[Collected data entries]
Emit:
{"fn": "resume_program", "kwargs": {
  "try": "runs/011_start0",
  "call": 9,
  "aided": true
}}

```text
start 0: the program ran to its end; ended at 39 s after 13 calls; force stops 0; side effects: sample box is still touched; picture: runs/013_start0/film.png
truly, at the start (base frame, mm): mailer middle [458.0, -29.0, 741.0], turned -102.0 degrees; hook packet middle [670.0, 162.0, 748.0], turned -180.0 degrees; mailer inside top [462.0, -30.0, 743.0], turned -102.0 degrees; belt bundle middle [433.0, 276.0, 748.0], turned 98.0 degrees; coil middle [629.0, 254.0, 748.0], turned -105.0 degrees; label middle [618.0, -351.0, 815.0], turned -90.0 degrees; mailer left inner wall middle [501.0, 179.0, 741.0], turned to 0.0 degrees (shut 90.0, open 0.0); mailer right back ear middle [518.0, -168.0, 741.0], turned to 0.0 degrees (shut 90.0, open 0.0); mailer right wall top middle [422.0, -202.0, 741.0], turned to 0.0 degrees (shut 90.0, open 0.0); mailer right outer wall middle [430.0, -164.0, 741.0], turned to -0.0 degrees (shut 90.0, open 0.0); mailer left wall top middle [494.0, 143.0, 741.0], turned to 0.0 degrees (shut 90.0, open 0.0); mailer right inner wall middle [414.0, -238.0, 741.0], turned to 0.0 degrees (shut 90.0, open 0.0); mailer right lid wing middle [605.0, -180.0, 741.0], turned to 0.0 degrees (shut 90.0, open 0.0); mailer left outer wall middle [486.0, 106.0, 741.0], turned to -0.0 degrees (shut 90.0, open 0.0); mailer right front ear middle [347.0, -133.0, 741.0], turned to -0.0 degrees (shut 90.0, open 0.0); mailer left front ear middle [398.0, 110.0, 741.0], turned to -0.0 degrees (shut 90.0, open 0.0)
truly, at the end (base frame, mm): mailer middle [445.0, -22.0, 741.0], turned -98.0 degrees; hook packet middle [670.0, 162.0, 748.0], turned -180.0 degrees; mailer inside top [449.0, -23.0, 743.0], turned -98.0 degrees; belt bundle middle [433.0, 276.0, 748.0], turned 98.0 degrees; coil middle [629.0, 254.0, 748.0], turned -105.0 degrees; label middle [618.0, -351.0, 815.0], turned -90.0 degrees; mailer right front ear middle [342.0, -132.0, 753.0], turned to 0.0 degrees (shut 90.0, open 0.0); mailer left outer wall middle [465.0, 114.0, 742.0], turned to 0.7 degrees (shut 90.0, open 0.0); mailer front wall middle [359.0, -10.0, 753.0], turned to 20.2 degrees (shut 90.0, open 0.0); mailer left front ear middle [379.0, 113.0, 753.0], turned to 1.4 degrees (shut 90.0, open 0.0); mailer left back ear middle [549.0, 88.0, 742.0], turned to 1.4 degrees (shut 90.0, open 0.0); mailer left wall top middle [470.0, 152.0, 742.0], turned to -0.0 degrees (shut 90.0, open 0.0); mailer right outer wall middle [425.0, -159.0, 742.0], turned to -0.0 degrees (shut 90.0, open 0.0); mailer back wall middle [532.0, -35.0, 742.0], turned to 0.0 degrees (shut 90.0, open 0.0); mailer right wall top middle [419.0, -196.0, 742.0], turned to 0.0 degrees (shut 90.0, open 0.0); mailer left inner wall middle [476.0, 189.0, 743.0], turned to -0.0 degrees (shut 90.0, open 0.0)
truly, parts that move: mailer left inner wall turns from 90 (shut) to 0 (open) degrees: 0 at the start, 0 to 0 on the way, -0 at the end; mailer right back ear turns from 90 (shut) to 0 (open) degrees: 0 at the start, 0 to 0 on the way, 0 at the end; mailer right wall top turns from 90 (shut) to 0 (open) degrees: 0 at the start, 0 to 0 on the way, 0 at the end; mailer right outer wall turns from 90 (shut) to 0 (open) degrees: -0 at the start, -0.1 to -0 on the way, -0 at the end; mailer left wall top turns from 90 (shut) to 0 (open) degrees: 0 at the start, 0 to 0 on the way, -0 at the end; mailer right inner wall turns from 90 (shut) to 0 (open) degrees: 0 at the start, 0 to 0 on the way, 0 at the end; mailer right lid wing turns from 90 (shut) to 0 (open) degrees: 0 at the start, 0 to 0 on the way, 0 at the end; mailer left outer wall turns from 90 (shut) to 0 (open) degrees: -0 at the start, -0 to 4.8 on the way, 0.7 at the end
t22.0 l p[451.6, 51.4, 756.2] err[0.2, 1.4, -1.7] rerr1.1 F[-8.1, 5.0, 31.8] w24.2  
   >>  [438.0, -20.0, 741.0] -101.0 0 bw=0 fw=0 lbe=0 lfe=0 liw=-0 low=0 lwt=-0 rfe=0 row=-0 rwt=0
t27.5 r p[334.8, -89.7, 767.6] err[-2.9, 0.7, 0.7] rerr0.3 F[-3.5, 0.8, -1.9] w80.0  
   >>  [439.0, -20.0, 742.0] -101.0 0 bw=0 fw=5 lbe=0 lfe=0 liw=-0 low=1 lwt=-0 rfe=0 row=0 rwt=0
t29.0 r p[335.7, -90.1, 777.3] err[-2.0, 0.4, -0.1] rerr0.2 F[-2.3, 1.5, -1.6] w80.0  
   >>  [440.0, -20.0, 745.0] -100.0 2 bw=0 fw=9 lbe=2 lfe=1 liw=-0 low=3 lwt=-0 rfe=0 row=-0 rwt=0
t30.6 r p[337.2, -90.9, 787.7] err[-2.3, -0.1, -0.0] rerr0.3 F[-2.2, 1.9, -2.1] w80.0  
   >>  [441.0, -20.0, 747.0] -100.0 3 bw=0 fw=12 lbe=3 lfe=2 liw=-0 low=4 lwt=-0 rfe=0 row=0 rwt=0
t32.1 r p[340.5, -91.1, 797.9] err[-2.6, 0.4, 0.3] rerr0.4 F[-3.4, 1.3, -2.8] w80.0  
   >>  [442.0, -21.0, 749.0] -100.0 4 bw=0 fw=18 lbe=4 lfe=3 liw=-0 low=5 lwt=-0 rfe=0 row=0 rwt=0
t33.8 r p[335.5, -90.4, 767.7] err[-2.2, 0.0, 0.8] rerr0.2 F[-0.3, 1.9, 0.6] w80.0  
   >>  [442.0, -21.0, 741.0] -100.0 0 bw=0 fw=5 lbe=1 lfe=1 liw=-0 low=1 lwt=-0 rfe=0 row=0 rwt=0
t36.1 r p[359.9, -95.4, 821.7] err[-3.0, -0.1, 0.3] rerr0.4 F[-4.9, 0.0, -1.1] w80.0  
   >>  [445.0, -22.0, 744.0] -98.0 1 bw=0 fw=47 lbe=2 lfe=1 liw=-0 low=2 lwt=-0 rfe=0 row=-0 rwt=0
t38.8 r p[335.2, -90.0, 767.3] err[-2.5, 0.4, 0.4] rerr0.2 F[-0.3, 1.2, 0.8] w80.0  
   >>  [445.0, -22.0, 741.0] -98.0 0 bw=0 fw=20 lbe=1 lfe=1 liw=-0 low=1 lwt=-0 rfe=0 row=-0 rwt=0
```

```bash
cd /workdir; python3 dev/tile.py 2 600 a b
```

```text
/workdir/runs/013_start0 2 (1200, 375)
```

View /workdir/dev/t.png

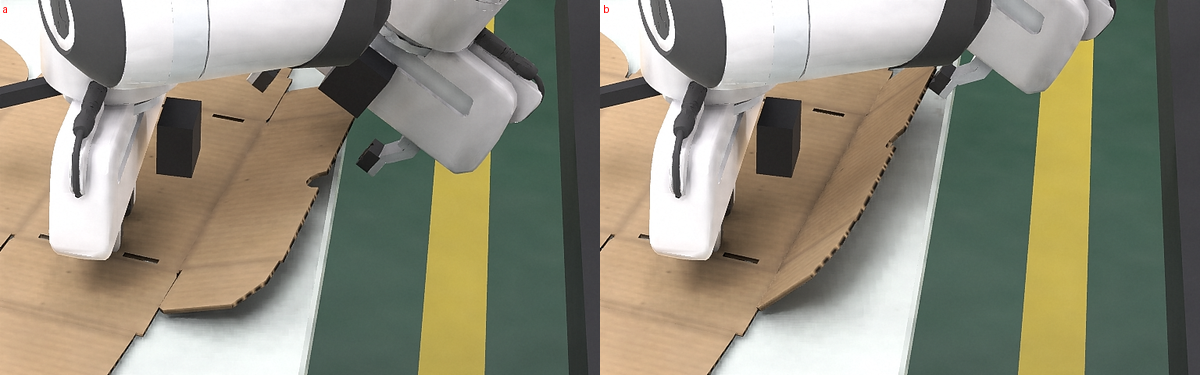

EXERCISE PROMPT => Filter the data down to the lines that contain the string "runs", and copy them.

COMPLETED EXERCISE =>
  "try": "runs/011_start0",
start 0: the program ran to its end; ended at 39 s after 13 calls; force stops 0; side effects: sample box is still touched; picture: runs/013_start0/film.png
/workdir/runs/013_start0 2 (1200, 375)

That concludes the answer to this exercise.